In comparison, almost all RMDA members are in the black, says Simmons. “We were profitable within about two months of operation,” says Sasse, noting that Phoodiis balance sheet has continued to improve over the years. Patel says that he was profitable on “day one.”
And Phoodiis has developed good name recognition in its community. About 30% of its business comes from people who have taken the time to find and download the Phoodiis app. So, they aren’t just stumbling across the company on a web search. (OrangeCrate gets 68% of business through its app.) Sasse even credits the national companies with raising awareness of food delivery in his communities, saying that his volume increased after they came to town.

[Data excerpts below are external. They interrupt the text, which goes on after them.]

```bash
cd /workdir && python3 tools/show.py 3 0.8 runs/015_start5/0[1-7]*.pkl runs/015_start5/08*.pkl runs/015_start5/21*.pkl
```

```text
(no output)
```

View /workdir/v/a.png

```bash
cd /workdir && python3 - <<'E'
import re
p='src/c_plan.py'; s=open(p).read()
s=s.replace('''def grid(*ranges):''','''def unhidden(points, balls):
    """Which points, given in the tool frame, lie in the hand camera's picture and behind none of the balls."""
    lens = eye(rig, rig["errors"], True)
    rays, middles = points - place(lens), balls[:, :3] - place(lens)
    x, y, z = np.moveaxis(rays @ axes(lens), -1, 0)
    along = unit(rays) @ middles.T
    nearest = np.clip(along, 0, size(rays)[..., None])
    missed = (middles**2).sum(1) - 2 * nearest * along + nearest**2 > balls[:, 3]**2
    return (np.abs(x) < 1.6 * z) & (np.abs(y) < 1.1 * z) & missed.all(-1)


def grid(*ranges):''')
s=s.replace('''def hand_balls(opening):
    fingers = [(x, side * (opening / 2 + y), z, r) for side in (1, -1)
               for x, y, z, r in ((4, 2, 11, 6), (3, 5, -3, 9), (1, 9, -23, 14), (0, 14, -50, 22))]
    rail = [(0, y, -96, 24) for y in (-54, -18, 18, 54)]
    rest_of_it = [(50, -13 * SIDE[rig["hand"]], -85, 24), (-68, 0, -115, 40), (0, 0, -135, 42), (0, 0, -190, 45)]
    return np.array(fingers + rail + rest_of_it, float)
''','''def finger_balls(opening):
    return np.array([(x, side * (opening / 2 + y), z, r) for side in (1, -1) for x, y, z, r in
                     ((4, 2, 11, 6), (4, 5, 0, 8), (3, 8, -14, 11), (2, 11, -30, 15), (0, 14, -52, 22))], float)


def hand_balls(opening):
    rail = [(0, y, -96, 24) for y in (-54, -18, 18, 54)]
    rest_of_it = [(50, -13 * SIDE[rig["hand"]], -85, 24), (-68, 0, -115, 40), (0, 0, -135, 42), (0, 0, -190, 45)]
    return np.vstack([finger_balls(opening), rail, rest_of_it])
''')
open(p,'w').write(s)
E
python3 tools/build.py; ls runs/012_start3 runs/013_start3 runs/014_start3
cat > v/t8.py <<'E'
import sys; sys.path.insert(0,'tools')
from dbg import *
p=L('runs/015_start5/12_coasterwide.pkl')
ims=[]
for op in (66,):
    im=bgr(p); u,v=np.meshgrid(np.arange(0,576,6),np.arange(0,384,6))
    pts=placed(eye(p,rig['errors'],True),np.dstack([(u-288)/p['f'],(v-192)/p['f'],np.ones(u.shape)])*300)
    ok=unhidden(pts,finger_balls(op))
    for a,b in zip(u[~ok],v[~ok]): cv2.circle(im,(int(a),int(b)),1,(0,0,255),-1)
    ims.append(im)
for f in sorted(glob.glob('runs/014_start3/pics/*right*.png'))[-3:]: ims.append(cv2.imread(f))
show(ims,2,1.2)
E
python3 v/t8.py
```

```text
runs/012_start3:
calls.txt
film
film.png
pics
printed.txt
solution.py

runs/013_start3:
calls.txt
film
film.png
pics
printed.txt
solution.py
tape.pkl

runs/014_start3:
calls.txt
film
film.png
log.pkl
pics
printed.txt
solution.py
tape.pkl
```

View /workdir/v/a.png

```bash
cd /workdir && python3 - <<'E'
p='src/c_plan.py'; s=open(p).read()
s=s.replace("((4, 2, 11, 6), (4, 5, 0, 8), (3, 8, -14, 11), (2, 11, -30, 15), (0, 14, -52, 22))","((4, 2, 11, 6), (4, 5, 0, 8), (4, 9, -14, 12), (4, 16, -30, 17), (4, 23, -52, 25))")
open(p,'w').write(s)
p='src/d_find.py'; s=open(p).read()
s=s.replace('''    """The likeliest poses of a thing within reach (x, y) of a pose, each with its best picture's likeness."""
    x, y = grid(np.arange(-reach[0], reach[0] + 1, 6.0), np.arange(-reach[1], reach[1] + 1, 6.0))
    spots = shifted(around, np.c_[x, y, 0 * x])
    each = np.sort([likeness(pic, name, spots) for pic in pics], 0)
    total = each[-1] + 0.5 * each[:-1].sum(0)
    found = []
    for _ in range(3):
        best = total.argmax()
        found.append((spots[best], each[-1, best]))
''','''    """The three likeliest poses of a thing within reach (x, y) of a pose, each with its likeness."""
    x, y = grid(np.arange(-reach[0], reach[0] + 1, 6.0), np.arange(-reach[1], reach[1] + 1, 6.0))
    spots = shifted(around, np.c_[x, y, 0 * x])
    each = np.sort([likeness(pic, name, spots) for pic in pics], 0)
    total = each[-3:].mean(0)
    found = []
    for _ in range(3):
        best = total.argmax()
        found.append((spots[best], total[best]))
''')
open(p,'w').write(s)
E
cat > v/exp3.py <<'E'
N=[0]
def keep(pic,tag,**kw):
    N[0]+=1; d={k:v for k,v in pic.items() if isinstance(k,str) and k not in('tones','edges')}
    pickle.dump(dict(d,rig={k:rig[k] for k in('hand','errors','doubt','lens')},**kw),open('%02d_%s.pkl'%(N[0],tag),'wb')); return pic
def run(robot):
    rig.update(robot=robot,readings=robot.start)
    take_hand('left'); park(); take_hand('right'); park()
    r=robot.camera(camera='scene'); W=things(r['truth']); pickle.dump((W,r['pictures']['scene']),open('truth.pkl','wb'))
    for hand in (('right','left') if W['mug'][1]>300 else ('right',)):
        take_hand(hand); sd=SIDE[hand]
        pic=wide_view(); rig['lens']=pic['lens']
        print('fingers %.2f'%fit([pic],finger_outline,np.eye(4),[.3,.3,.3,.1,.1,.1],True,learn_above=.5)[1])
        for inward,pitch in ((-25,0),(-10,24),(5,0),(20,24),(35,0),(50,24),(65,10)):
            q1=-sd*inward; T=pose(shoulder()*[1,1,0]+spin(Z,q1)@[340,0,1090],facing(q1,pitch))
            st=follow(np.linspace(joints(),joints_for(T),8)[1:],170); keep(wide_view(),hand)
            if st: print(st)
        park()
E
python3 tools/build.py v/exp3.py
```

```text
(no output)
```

But it hasn’t all been bright. In 2019, competition from the national players caused North-Carolina based Takeout Central to close operations in Knoxville, Tenn. That same year, New Jersey-based Delivery Now pulled out of two counties in New York state.
However well business is going for local companies, they hope that forming a united front will allow them to grow much more–by reaching a larger audience and gaining the clout to deal with national restaurant chains. After all, their combined businesses are still just about 3% of the burgeoning food delivery industry in the U.S.
“As a group, LocalDelivery can really move the needle as one entity, because there’s 550 CEOs supporting it, and we can really compete with the big boys,” says Patel. “If we stack our technology, I think we can compete with anybody that’s out there.”